States challenge 1992 Supreme Court decision by passing new sales tax laws

States challenge 1992 Supreme Court decision by passing new sales tax laws
In 1992, the United States Supreme Court ruled in Quill Corp. v. North Dakota that states cannot impose sales taxes on retailers unless the retailers have physical presence in the state. But times have changed, and the advent of online retailing recently caused two state legislatures to challenge this decision.

Taxable presence in a state, also known as “nexus,” is a tricky issue that has changed drastically in recent decades at the state and national levels and for both sales and income taxes. Laws that took effect earlier this year in Alabama and South Dakota contradict the 24-year-old Quill decision, indicating that physical presence is not essential to require out-of-state sellers to collect and remit sales taxes.


Alabama’s new legislation, Alabama Rule 810-6-2-.90.03, is effective as of January 1, 2016. This law establishes that any seller, regardless of its physical connection with the state, is required to collect and remit sales taxes if it is determined to have “economic presence” in the state. Economic presence is generated when both of the following criteria are met:

  1. sales of tangible personal property into the state exceed $250,000 per year; and,
  2. the seller conducts one or more of the additional activities listed in Alabama Code Section 40-23-68. Examples of these additional activities include:
    • the seller is qualified to do business with the state;
    • the retailer solicits orders of tangible personal property from Alabama customers by using a broadcaster or publisher located within the state;
    • the company has recurring sales to Alabama residents that are solicited by mail; or,
    • the seller distributes catalogs to residents of Alabama.

For a complete listing of these activities, see Alabama Code Section 40-23-68.

South Dakota

South Dakota’s new legislation is effective as of May 1, 2016. Senate Bill 106 says that any retailer selling (1) tangible personal property, (2) electronic goods, or (3) services that were delivered, used, or completed in South Dakota, and that does not have physical presence in the state, is required to collect sales tax if either of the following criteria is met:

  1. sales to South Dakota residents exceed $100,000 during the year; or,
  2. the seller completed more than 200 separate sales transactions to South Dakota residents during the year.

Going forward

Alabama and South Dakota are not the only states that have enacted provisions over the last several years which allow them to tax out-of-state sellers for having economic nexus with the state. Sales made over the internet can often generate economic nexus, through what we call “click-through nexus,” which is a form of “affiliate nexus.” For more details about click-through or affiliate nexus, contact your WK advisor.

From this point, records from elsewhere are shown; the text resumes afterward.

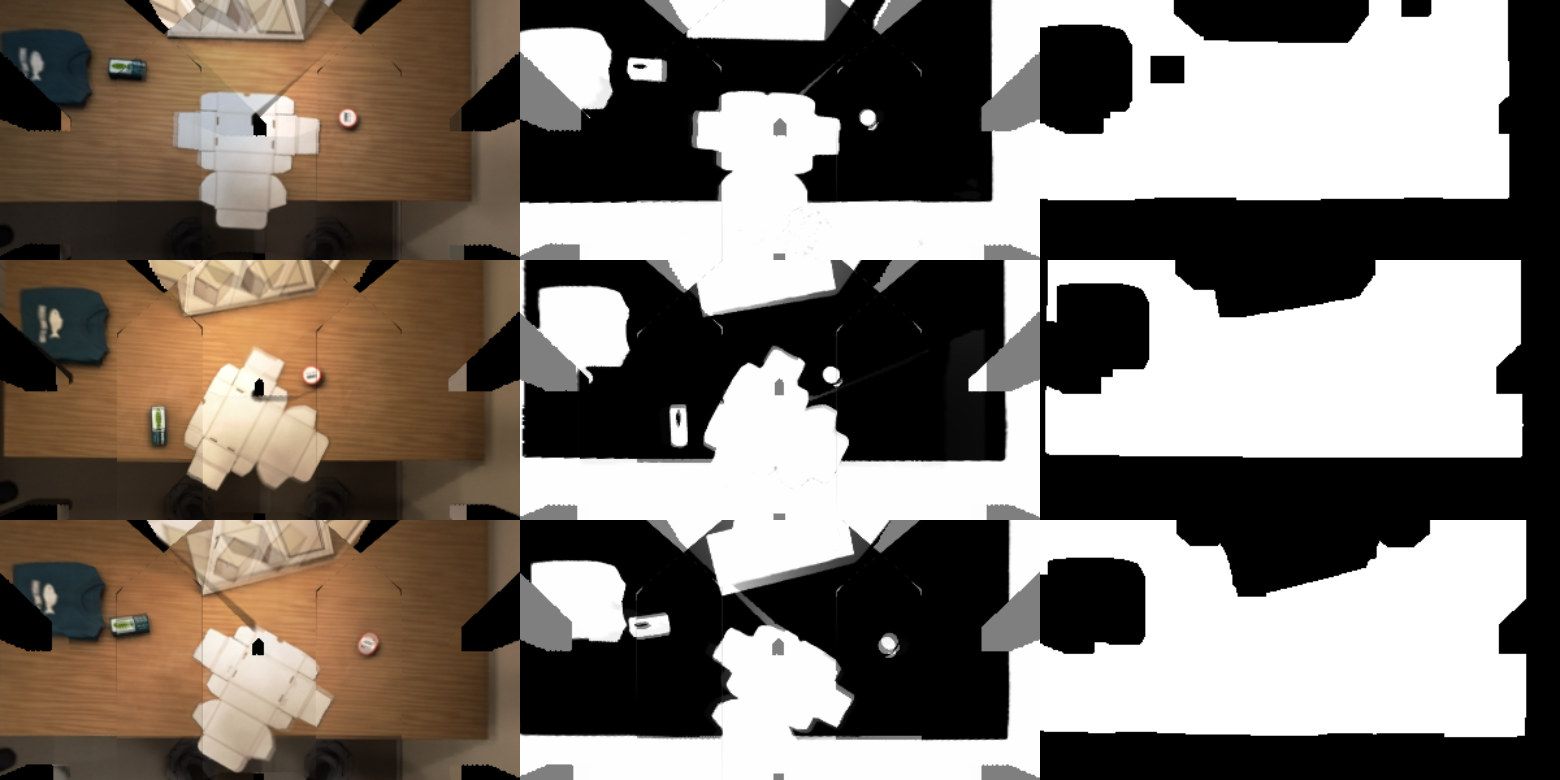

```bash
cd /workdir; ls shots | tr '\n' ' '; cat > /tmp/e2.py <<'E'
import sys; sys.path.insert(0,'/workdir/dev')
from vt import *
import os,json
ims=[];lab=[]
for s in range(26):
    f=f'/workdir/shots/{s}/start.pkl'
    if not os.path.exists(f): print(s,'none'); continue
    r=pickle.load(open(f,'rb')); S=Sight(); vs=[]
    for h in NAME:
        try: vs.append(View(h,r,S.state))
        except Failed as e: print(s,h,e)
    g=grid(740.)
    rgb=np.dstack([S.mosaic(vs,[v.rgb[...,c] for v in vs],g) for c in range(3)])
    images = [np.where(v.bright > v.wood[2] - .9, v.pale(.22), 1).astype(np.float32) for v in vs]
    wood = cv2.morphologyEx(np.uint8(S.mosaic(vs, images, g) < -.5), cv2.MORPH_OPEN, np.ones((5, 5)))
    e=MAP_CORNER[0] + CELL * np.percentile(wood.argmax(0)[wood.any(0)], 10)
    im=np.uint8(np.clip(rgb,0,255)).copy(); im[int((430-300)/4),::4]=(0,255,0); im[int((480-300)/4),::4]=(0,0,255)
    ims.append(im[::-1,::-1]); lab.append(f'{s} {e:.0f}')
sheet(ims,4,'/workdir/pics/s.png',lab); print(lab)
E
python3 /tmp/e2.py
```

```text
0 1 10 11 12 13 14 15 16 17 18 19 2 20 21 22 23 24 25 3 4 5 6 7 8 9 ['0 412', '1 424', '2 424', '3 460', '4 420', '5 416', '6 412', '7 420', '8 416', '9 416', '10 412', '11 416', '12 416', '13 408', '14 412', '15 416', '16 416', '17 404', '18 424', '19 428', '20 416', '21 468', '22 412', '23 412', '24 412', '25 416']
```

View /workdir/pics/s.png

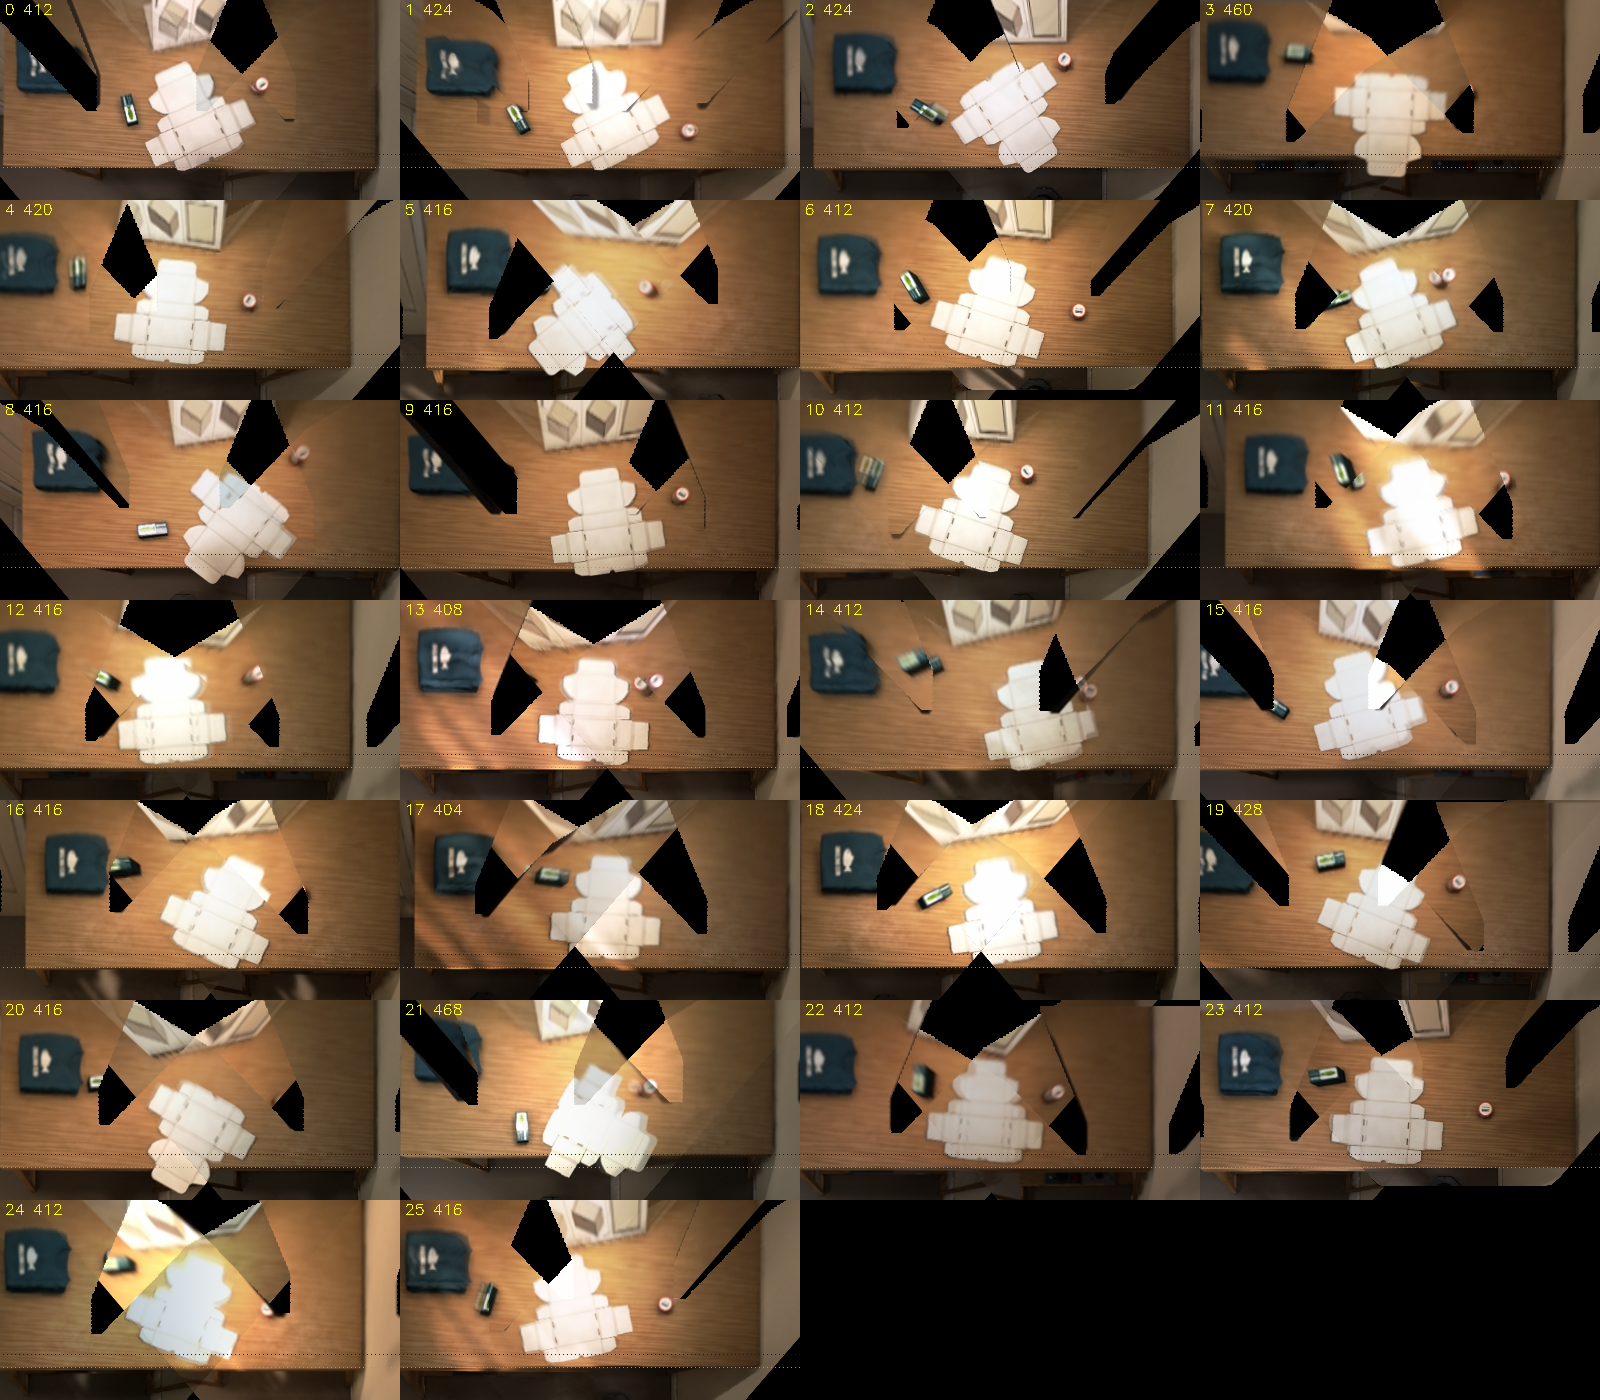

As time goes on, we expect more states to propose similar regulations, which could ultimately encourage the United States Supreme Court to reconsider its decision in the landmark Quill case. State legislators argue that states which follow Quill favor out-of-state sellers, leaving retailers with physical presence within the state at a distinct disadvantage.

For a more detailed discussion about sales tax nexus and nexus in general, see our article, Does your business owe taxes in other states?

If your company is making sales to Alabama or South Dakota residents, or if you think your entity may have another form of economic nexus with a different state, contact your WK advisor at (573) 442-6171 or (573) 635-6196 to see if one of these new laws applies to you.

Nexus doodle

DOES YOUR BUSINESS OWE TAXES IN OTHER STATES? As we all know, your business is required to file tax returns in the state in which you primarily do business, and in the state in which your business is located. But do you owe taxes to other states?
CLICK-THROUGH NEXUS: HOW SELLING GOODS ONLINE CAN MAKE YOU LIABLE FOR SALES TAXES. Beware, all you online sellers: If you sell goods to buyers in other states, and you do so using companies that have “nexus” in those states, such as Ebay, Etsy or Amazon, you will be liable for collecting and remitting sales tax on those sales.
MO SALES TAX LETTERS: DELIVERY CHARGES.  The Taxation Division of the Missouri Department of Revenue recently began to issue alerts to all Missouri taxpayers registered for sales tax collection, indicating they might have an obligation to charge and remit sales taxes on delivery charges that were previously thought to be exempt from taxation.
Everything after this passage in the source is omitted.